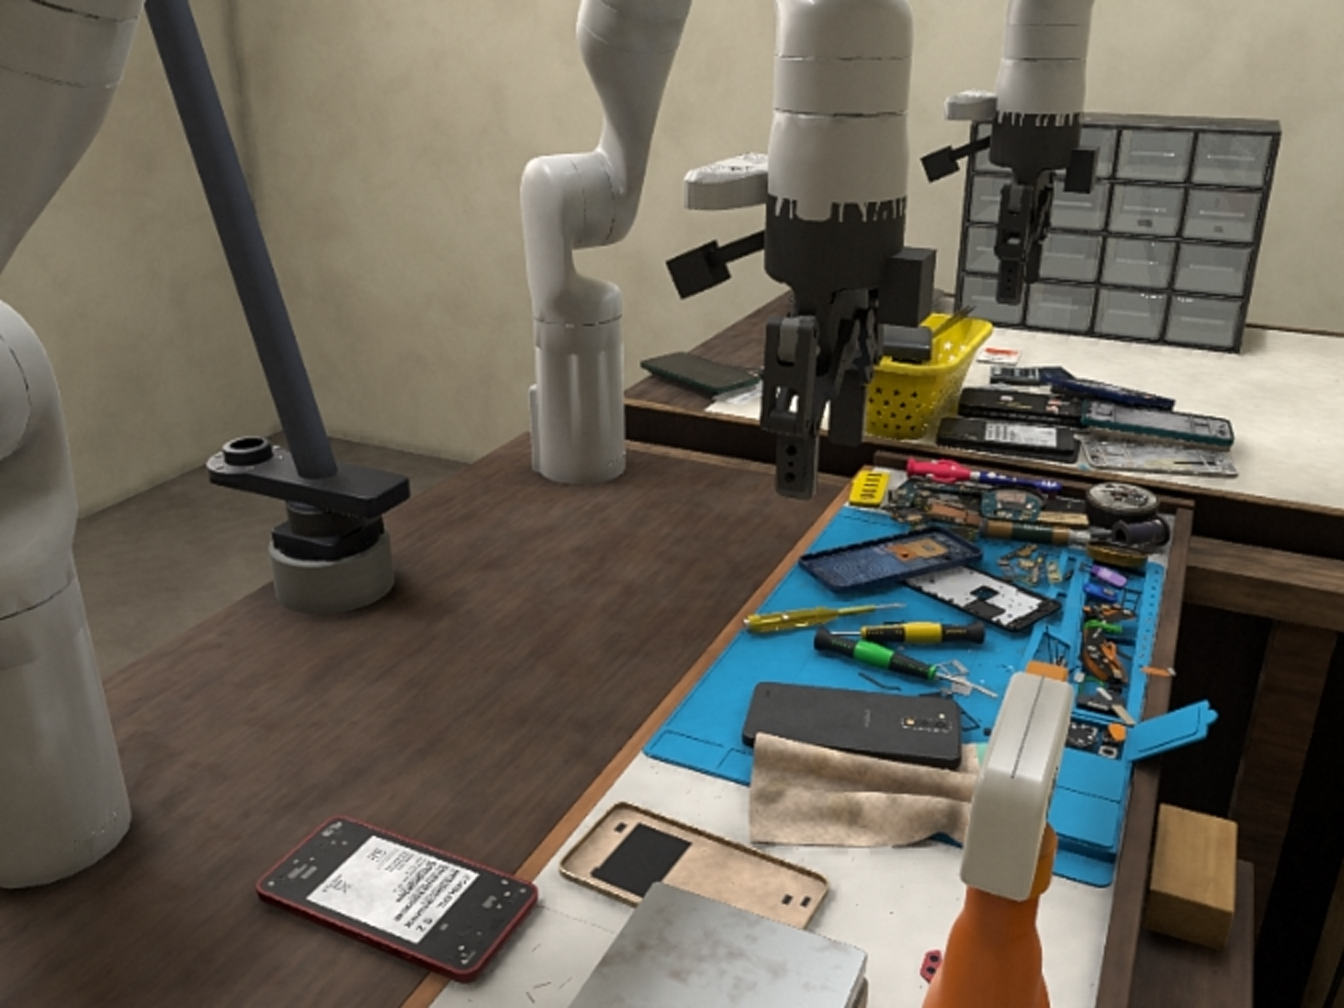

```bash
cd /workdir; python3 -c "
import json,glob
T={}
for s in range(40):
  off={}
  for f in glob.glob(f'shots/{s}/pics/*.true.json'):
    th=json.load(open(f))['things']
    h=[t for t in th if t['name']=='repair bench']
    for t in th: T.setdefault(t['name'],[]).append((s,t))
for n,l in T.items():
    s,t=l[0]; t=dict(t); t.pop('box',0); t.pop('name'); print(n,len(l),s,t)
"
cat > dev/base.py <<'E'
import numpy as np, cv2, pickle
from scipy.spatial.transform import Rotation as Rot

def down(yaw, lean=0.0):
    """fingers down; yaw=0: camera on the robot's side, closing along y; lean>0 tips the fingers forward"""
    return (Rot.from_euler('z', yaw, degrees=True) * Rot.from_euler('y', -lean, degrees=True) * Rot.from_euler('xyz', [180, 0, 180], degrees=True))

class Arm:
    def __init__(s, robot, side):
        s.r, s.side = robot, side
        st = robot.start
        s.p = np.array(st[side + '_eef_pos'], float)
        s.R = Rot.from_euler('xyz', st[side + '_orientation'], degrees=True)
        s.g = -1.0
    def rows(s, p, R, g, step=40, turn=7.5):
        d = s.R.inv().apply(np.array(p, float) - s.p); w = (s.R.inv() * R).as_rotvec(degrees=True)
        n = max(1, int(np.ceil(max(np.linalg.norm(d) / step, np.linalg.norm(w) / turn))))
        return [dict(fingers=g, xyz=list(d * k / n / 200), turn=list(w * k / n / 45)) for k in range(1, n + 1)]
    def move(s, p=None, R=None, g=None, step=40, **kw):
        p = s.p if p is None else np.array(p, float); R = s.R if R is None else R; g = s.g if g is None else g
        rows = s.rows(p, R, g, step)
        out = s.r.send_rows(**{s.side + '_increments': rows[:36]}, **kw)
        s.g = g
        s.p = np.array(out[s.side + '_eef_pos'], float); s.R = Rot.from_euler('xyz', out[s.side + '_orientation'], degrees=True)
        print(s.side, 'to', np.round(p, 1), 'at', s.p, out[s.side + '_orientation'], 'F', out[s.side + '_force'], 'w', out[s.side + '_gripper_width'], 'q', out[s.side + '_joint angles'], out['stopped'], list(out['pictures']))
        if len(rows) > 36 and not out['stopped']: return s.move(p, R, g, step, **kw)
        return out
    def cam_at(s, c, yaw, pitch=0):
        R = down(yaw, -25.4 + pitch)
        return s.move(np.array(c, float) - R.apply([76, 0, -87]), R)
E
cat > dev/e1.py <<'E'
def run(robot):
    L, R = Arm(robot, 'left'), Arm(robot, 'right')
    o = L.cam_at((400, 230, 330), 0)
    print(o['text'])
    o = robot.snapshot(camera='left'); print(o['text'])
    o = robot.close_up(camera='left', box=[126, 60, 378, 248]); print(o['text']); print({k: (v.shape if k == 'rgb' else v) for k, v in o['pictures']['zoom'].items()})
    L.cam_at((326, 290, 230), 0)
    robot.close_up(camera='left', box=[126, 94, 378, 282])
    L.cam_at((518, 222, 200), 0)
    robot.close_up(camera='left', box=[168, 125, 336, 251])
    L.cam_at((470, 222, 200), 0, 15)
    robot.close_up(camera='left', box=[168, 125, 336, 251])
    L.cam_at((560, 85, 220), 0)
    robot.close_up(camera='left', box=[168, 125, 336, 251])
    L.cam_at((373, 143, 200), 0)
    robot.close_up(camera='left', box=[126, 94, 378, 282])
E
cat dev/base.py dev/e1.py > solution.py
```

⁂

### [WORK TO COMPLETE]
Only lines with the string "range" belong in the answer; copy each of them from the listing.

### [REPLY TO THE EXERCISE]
for s in range(40):
        return [dict(fingers=g, xyz=list(d * k / n / 200), turn=list(w * k / n / 45)) for k in range(1, n + 1)]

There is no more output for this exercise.